Awakening

To say my father loved Jesus
is as wrong as saying he feared him.
To him, Jesus was a landlord,
a creditor, someone owed a debt,
which, left unpaid, would end in pain,

not only justified but welcomed,
insisted upon, and in the great
tradition of the spawn of Yahweh,
pass on to children and their children,
the unwanted and unearned burden of birthright.

Good morning, says the baptist, and
slaps you on the butt.

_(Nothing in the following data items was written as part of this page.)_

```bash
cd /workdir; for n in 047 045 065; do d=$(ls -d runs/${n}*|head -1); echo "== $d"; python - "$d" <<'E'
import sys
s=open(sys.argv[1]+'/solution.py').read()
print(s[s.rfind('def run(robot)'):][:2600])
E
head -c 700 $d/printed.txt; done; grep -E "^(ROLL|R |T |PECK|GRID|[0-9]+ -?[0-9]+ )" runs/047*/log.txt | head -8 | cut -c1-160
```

It’s time
to be fitted for your chains.

Like me, the day

Like me, the day resembles an empty vessel,
empty of all that radiates outward,
all that intends malice or desire,
that winks a hundred wishes onward,
holding only God accountable,
leaving any sense behind,

out where there is no boundary,
where edge melts into center,
where all becomes nothing,
where stellar wind washes light
from the first Nothing screamed aloud,

down to the yearning of stars to be born,
to the thin layer of life
astride the cosmos.

All there is

Is it possible to add anything
to a life, to ensure no alley
is left unexplored, no mystery
unexplained, no new device,

no diversion, no distraction
to hurry us along toward
the end of it all, the last
deceit, the final jest?

Shall we die wishing for one more
object, a last lunch, an unread memo?
Shall we panic at the end, unready,
as if no one had told us about this?